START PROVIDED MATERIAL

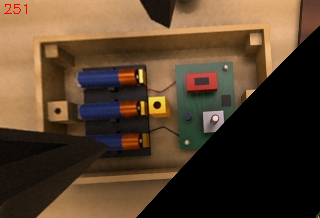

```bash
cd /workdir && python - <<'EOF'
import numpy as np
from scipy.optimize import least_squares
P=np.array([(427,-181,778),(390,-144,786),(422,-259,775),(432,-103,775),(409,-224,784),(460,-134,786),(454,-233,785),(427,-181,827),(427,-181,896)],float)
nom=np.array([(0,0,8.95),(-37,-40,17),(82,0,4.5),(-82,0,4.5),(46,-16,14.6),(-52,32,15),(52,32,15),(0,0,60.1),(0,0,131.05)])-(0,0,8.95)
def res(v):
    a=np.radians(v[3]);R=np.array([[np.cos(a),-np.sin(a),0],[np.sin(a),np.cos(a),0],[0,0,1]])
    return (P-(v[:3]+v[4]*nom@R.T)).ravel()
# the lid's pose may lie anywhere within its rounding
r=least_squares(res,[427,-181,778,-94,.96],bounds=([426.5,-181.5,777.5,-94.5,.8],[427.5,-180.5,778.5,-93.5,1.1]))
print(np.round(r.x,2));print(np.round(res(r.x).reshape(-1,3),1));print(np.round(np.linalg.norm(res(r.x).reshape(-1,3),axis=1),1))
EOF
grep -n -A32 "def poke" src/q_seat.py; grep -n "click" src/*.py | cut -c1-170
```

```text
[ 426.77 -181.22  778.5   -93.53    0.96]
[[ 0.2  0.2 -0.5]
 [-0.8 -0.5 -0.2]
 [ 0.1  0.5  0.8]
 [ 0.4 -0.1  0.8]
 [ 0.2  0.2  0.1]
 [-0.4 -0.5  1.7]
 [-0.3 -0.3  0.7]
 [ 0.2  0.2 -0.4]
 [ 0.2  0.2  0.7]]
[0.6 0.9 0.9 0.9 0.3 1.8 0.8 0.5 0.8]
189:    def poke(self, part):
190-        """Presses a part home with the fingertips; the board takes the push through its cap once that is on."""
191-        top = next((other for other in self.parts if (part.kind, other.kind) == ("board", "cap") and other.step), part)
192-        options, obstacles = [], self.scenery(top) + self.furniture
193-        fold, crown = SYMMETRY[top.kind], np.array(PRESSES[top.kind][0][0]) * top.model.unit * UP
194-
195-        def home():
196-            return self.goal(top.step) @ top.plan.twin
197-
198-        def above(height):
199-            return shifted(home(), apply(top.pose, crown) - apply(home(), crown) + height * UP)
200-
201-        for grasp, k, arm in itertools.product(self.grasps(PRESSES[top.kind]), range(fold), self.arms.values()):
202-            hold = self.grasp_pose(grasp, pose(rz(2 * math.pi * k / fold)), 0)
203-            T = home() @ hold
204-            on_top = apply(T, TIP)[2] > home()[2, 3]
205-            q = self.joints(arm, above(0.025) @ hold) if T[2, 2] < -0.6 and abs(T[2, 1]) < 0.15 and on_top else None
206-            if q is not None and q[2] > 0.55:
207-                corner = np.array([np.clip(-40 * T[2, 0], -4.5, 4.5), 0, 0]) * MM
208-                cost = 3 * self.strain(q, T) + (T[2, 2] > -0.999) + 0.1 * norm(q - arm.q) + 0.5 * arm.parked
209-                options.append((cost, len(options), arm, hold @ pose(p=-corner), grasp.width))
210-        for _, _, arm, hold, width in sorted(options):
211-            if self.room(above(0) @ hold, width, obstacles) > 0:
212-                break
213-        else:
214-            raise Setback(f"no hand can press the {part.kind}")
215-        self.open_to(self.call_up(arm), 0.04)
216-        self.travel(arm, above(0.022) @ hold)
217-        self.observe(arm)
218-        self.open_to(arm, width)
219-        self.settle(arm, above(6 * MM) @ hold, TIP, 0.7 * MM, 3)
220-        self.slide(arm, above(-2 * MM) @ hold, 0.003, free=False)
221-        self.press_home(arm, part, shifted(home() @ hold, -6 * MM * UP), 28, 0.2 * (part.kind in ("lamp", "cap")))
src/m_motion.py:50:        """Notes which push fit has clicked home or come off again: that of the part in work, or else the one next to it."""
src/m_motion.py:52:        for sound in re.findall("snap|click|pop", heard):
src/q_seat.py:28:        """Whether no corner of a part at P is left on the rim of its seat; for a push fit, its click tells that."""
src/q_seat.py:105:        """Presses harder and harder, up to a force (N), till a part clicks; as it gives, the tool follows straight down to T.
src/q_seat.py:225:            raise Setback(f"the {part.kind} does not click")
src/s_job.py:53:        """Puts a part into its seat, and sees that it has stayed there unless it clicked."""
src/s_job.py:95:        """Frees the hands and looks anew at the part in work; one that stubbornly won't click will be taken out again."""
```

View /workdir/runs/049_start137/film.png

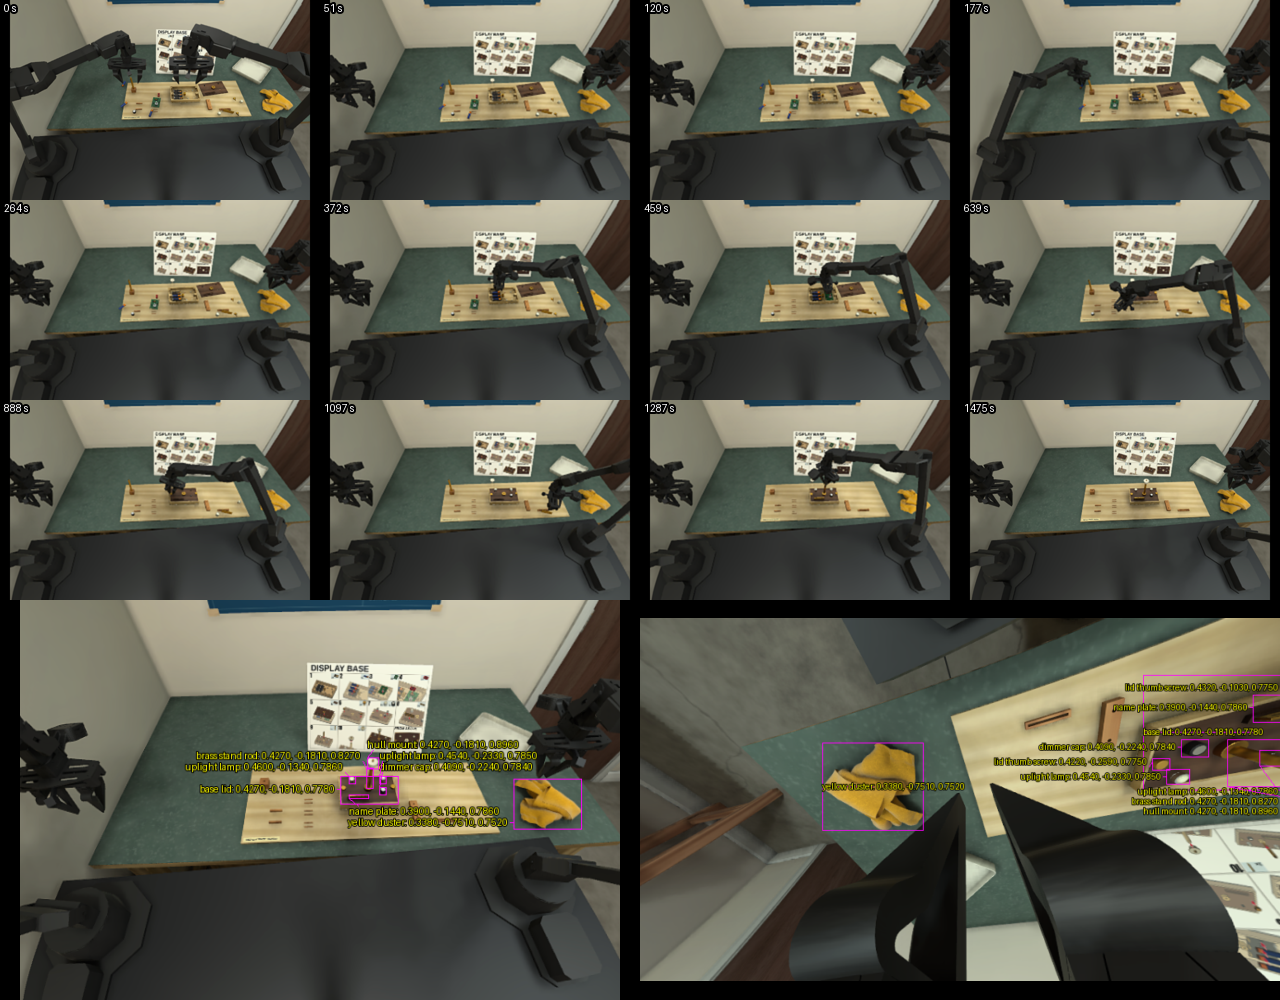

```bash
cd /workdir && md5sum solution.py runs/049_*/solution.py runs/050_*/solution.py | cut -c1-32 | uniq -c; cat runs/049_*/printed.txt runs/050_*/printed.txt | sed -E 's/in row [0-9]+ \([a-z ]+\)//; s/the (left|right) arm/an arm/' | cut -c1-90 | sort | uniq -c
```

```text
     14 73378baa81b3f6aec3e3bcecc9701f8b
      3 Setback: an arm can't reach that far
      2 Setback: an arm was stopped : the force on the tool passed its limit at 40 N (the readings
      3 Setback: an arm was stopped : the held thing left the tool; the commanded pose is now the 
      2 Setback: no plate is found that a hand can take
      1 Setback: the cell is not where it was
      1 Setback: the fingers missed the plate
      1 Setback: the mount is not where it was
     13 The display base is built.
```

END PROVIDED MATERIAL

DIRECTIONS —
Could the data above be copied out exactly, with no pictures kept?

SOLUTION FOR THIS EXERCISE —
```bash
cd /workdir && python - <<'EOF'
import numpy as np
from scipy.optimize import least_squares
P=np.array([(427,-181,778),(390,-144,786),(422,-259,775),(432,-103,775),(409,-224,784),(460,-134,786),(454,-233,785),(427,-181,827),(427,-181,896)],float)
nom=np.array([(0,0,8.95),(-37,-40,17),(82,0,4.5),(-82,0,4.5),(46,-16,14.6),(-52,32,15),(52,32,15),(0,0,60.1),(0,0,131.05)])-(0,0,8.95)
def res(v):
    a=np.radians(v[3]);R=np.array([[np.cos(a),-np.sin(a),0],[np.sin(a),np.cos(a),0],[0,0,1]])
    return (P-(v[:3]+v[4]*nom@R.T)).ravel()
# the lid's pose may lie anywhere within its rounding
r=least_squares(res,[427,-181,778,-94,.96],bounds=([426.5,-181.5,777.5,-94.5,.8],[427.5,-180.5,778.5,-93.5,1.1]))
print(np.round(r.x,2));print(np.round(res(r.x).reshape(-1,3),1));print(np.round(np.linalg.norm(res(r.x).reshape(-1,3),axis=1),1))
EOF
grep -n -A32 "def poke" src/q_seat.py; grep -n "click" src/*.py | cut -c1-170
```

```text
[ 426.77 -181.22  778.5   -93.53    0.96]
[[ 0.2  0.2 -0.5]
 [-0.8 -0.5 -0.2]
 [ 0.1  0.5  0.8]
 [ 0.4 -0.1  0.8]
 [ 0.2  0.2  0.1]
 [-0.4 -0.5  1.7]
 [-0.3 -0.3  0.7]
 [ 0.2  0.2 -0.4]
 [ 0.2  0.2  0.7]]
[0.6 0.9 0.9 0.9 0.3 1.8 0.8 0.5 0.8]
189:    def poke(self, part):
190-        """Presses a part home with the fingertips; the board takes the push through its cap once that is on."""
191-        top = next((other for other in self.parts if (part.kind, other.kind) == ("board", "cap") and other.step), part)
192-        options, obstacles = [], self.scenery(top) + self.furniture
193-        fold, crown = SYMMETRY[top.kind], np.array(PRESSES[top.kind][0][0]) * top.model.unit * UP
194-
195-        def home():
196-            return self.goal(top.step) @ top.plan.twin
197-
198-        def above(height):
199-            return shifted(home(), apply(top.pose, crown) - apply(home(), crown) + height * UP)
200-
201-        for grasp, k, arm in itertools.product(self.grasps(PRESSES[top.kind]), range(fold), self.arms.values()):
202-            hold = self.grasp_pose(grasp, pose(rz(2 * math.pi * k / fold)), 0)
203-            T = home() @ hold
204-            on_top = apply(T, TIP)[2] > home()[2, 3]
205-            q = self.joints(arm, above(0.025) @ hold) if T[2, 2] < -0.6 and abs(T[2, 1]) < 0.15 and on_top else None
206-            if q is not None and q[2] > 0.55:
207-                corner = np.array([np.clip(-40 * T[2, 0], -4.5, 4.5), 0, 0]) * MM
208-                cost = 3 * self.strain(q, T) + (T[2, 2] > -0.999) + 0.1 * norm(q - arm.q) + 0.5 * arm.parked
209-                options.append((cost, len(options), arm, hold @ pose(p=-corner), grasp.width))
210-        for _, _, arm, hold, width in sorted(options):
211-            if self.room(above(0) @ hold, width, obstacles) > 0:
212-                break
213-        else:
214-            raise Setback(f"no hand can press the {part.kind}")
215-        self.open_to(self.call_up(arm), 0.04)
216-        self.travel(arm, above(0.022) @ hold)
217-        self.observe(arm)
218-        self.open_to(arm, width)
219-        self.settle(arm, above(6 * MM) @ hold, TIP, 0.7 * MM, 3)
220-        self.slide(arm, above(-2 * MM) @ hold, 0.003, free=False)
221-        self.press_home(arm, part, shifted(home() @ hold, -6 * MM * UP), 28, 0.2 * (part.kind in ("lamp", "cap")))
src/m_motion.py:50:        """Notes which push fit has clicked home or come off again: that of the part in work, or else the one next to it."""
src/m_motion.py:52:        for sound in re.findall("snap|click|pop", heard):
src/q_seat.py:28:        """Whether no corner of a part at P is left on the rim of its seat; for a push fit, its click tells that."""
src/q_seat.py:105:        """Presses harder and harder, up to a force (N), till a part clicks; as it gives, the tool follows straight down to T.
src/q_seat.py:225:            raise Setback(f"the {part.kind} does not click")
src/s_job.py:53:        """Puts a part into its seat, and sees that it has stayed there unless it clicked."""
src/s_job.py:95:        """Frees the hands and looks anew at the part in work; one that stubbornly won't click will be taken out again."""
```

View /workdir/runs/049_start137/film.png


```bash
cd /workdir && md5sum solution.py runs/049_*/solution.py runs/050_*/solution.py | cut -c1-32 | uniq -c; cat runs/049_*/printed.txt runs/050_*/printed.txt | sed -E 's/in row [0-9]+ \([a-z ]+\)//; s/the (left|right) arm/an arm/' | cut -c1-90 | sort | uniq -c
```

```text
     14 73378baa81b3f6aec3e3bcecc9701f8b
      3 Setback: an arm can't reach that far
      2 Setback: an arm was stopped : the force on the tool passed its limit at 40 N (the readings
      3 Setback: an arm was stopped : the held thing left the tool; the commanded pose is now the 
      2 Setback: no plate is found that a hand can take
      1 Setback: the cell is not where it was
      1 Setback: the fingers missed the plate
      1 Setback: the mount is not where it was
     13 The display base is built.
```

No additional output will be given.